Yesterday, the California Senate passed a bill that would guarantee domestic workers basic labor protections such as overtime pay and meal breaks. This could be a huge step for California domestic workers, allowing them to join the ranks of Hawaii and New York, where domestic workers bills are already in place. According to the National Domestic Workers Alliance:
If signed by the Governor, AB 241 would provide all domestic workers who care for California’s homes and families with some of the basic labor protections they have been denied for decades.
This move is particularly important in a state like California, which has the largest population in the country comprised largely of Latinos, many of whom are undocumented. This weighs heavily on domestic workers for whom undocumented status puts them at risk for exploitation in the workplace.

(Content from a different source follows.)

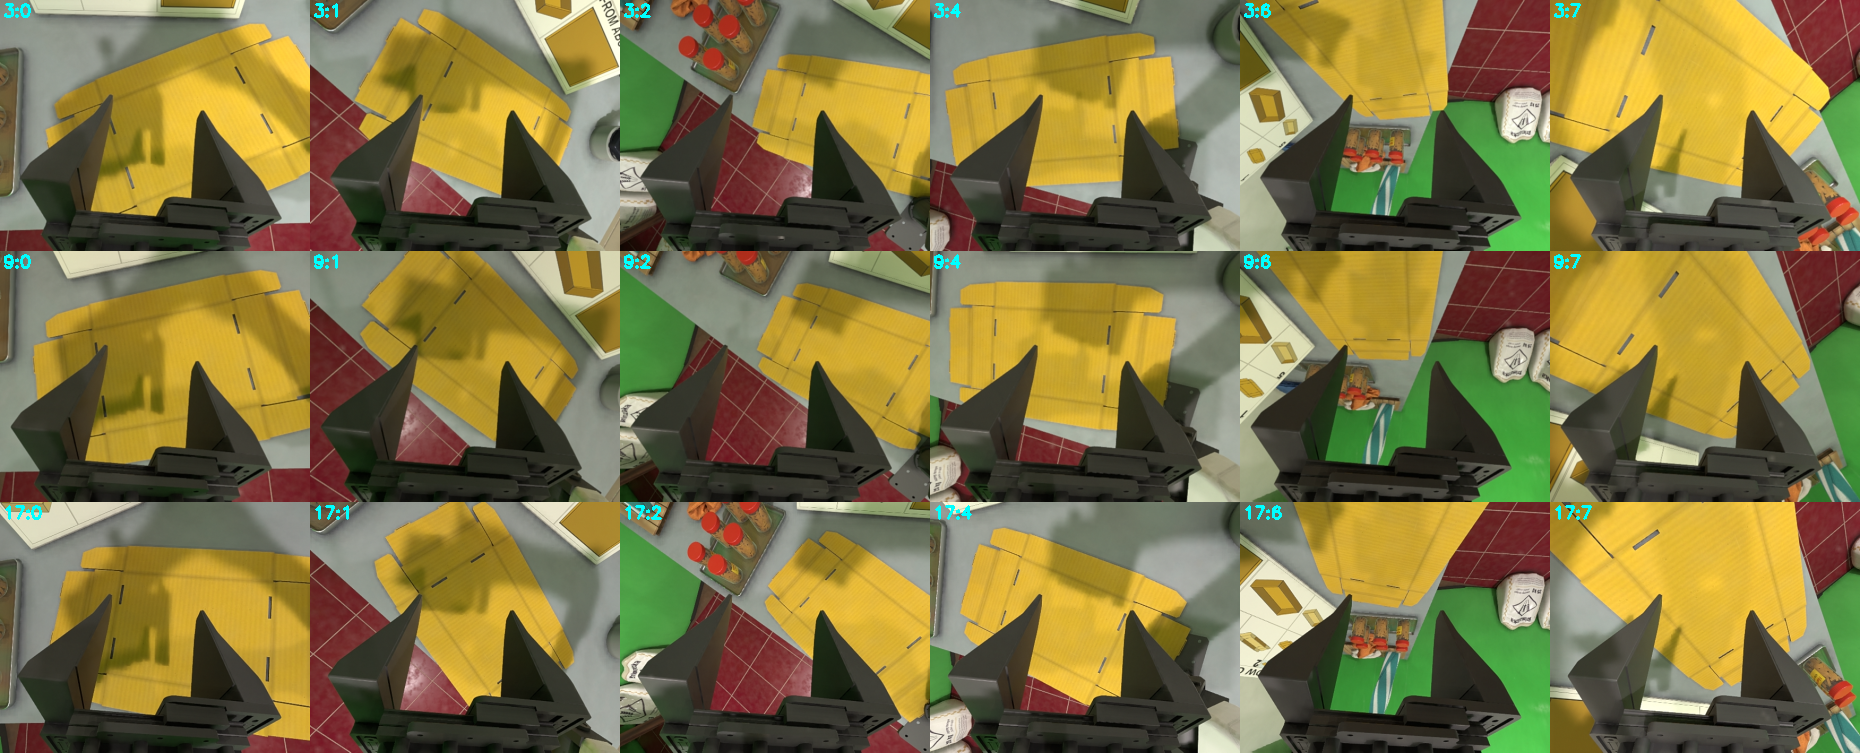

As it stands, undocumented domestic workers are paid on average $2 less per hour than their documented counterparts, and are much more likely to be injured on the job or work while sick.
Unfortunately, the legislation may not become law. The last time the bill was passed by the Senate in 2012, Governor Brown vetoed it, arguing that it was too difficult to enforce. He felt that by implementing these regulations, domestic workers might see their hours cut or decreased. In other words, by asking people to treat domestic workers fairly, they might stop hiring them.
We need to tell Governor Brown that he cannot veto this bill a second time. Already, the National Domestic Workers Alliance has contingents organizing to pass similar bills in Illinois, Massachusetts, Washington, Oregon, and Connecticut. Let California lead the way.
To help, follow the National Domestic Workers Alliance for news on how to keep the momentum up, and call the House of Representatives to urge them to listen to the 100 women risking arrest today for fair immigration reform.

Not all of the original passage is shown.